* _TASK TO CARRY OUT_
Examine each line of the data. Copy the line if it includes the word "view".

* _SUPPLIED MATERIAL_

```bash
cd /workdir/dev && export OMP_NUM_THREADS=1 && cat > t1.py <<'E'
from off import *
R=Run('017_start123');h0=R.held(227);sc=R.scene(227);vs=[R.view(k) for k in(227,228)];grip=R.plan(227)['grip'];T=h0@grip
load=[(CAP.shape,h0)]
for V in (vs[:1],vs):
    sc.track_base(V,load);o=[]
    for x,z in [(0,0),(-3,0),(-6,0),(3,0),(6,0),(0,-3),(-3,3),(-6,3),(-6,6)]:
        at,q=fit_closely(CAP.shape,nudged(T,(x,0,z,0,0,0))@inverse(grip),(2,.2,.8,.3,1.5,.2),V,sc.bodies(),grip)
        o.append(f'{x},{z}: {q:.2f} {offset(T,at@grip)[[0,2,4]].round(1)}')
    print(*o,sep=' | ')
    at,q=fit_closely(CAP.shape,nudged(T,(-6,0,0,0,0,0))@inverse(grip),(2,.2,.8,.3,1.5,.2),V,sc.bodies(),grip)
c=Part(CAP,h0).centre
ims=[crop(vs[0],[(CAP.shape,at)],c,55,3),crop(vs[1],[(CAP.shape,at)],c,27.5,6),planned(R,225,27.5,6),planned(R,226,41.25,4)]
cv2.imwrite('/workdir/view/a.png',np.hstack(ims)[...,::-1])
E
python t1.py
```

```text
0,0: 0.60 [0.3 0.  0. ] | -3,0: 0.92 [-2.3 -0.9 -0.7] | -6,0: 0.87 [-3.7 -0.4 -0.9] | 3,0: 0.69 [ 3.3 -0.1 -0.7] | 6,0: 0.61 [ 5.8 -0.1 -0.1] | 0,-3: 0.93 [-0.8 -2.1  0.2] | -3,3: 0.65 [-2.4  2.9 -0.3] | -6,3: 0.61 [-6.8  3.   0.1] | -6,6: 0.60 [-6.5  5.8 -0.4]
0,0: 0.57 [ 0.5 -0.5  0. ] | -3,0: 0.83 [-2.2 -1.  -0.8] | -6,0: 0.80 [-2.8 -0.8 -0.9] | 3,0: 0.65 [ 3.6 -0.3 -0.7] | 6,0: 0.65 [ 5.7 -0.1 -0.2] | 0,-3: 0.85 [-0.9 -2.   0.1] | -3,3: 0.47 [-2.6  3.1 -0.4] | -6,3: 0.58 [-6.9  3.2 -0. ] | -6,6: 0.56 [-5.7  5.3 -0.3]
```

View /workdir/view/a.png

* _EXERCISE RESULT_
R=Run('017_start123');h0=R.held(227);sc=R.scene(227);vs=[R.view(k) for k in(227,228)];grip=R.plan(227)['grip'];T=h0@grip
cv2.imwrite('/workdir/view/a.png',np.hstack(ims)[...,::-1])
View /workdir/view/a.png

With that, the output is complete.